A microfluidic intestine-on-a-chip has been developed. This system allows for the extended co-culture of living human intestinal epithelium with gut microbiota. It can sustain both aerobic and anaerobic microbes. A paper highlighted that living gut microbiota can be stable in anaerobic conditions for 5 days using this chip. This is an improvement from 48 hours. The chip can be used with human Caco-2 intestinal epithelium. It can also be used with cells cultivated from patient biopsies. This represents an advance in organ-on-a-chip design and gut-microbiota studies.
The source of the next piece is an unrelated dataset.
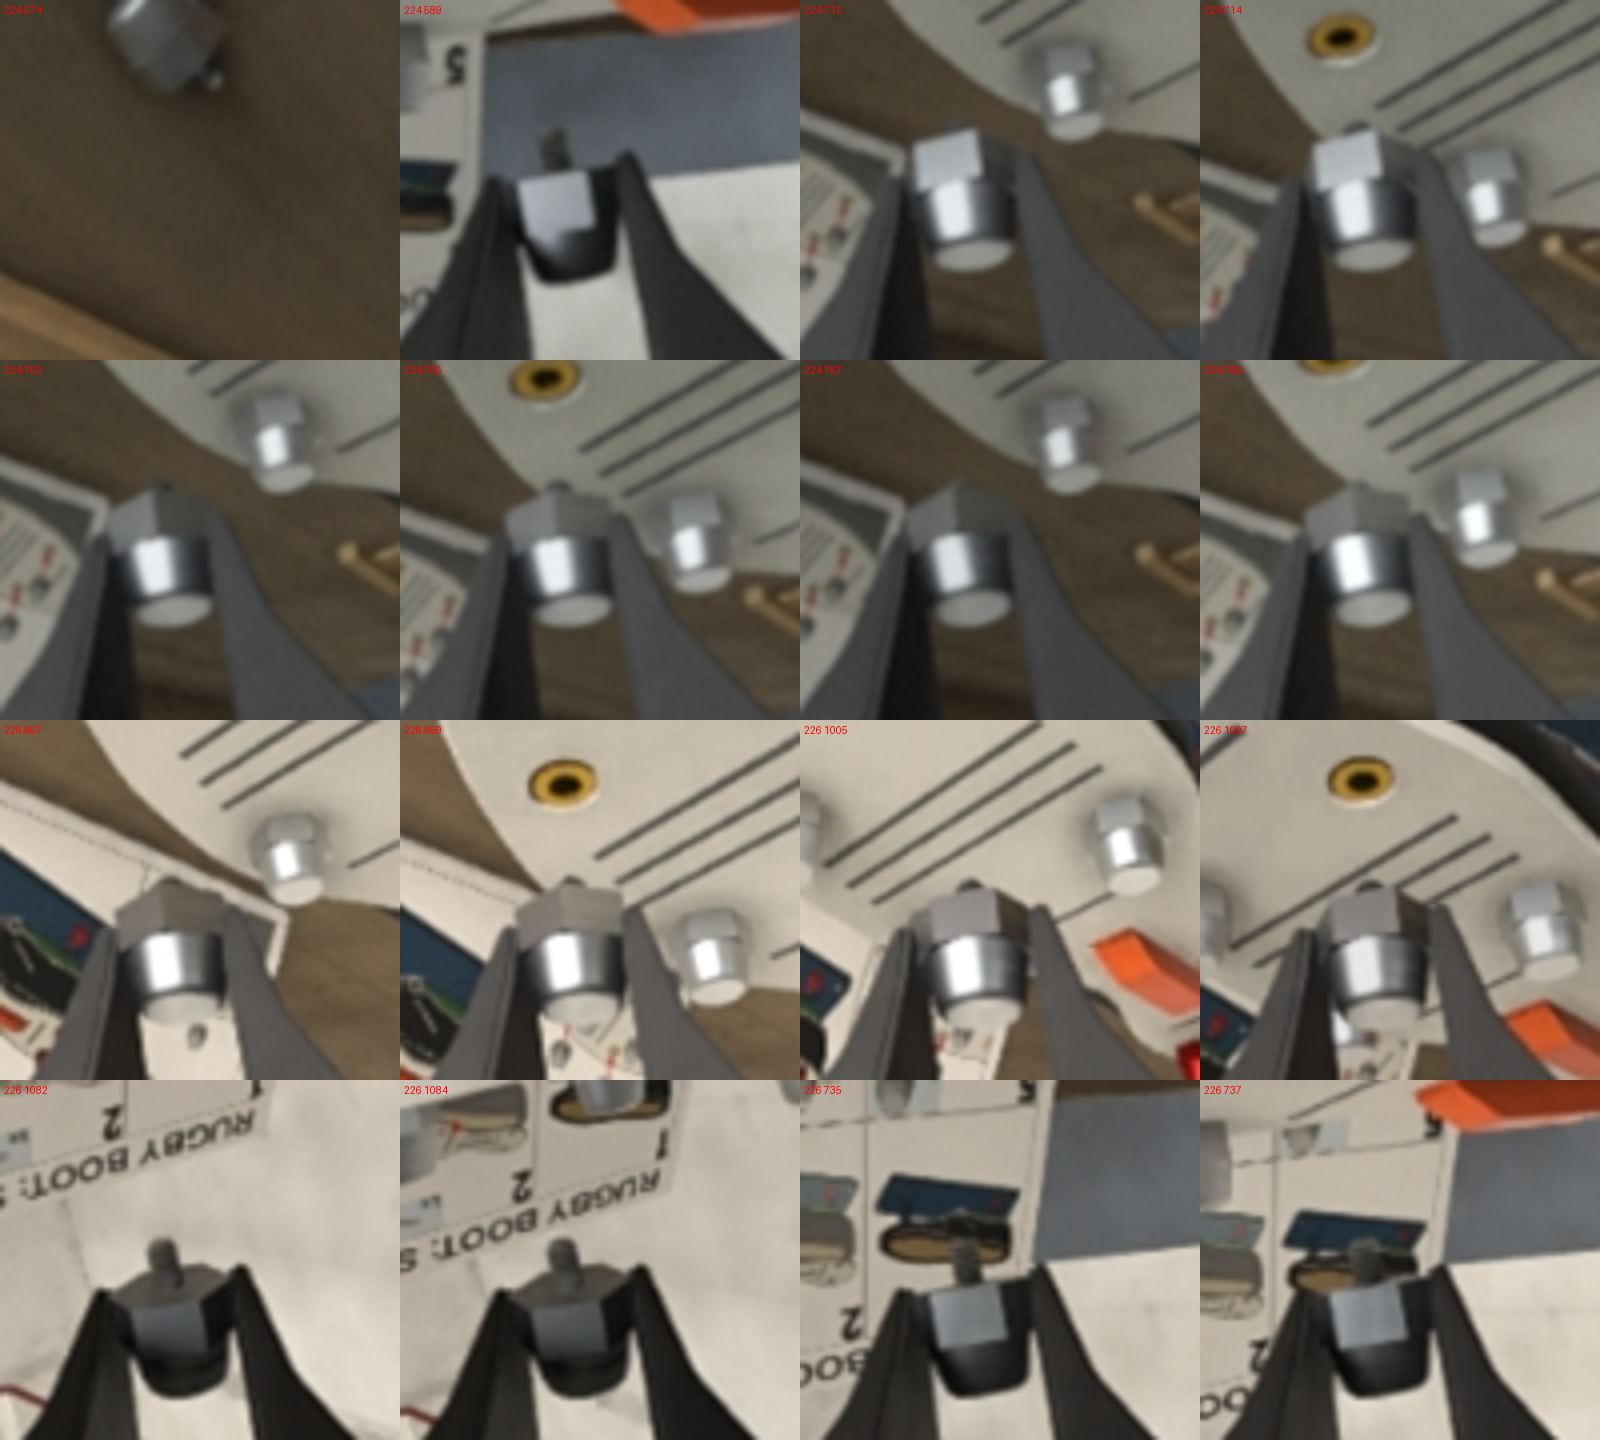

The microfluidic chip permits the control and real-time assessment of physiologically relevant oxygen gradients. A study compared aerobic co-culture conditions to the establishment of a transluminal hypoxia gradient. This hypoxia gradient was found to increase intestinal barrier function. It also sustained a physiologically relevant level of microbial diversity. This diverse community included over 200 unique operational taxonomic units from 11 different genera. An abundance of obligate anaerobic bacteria was supported. Furthermore, the ratios of Firmicutes and Bacteroidetes were similar to those observed in human faeces.
This intestine-on-a-chip technology is considered a step forward for personalized medicine approaches. It may also serve as a discovery tool. The system could be used for the development of microbiome-related therapeutics. Other potential applications include the development of probiotics. It could also be applied to the creation of nutraceuticals. The ability to sustain a complex microbiome in contact with human intestinal cells in vitro makes it a valuable platform. It will allow for new investigations into host-microbiome interactions.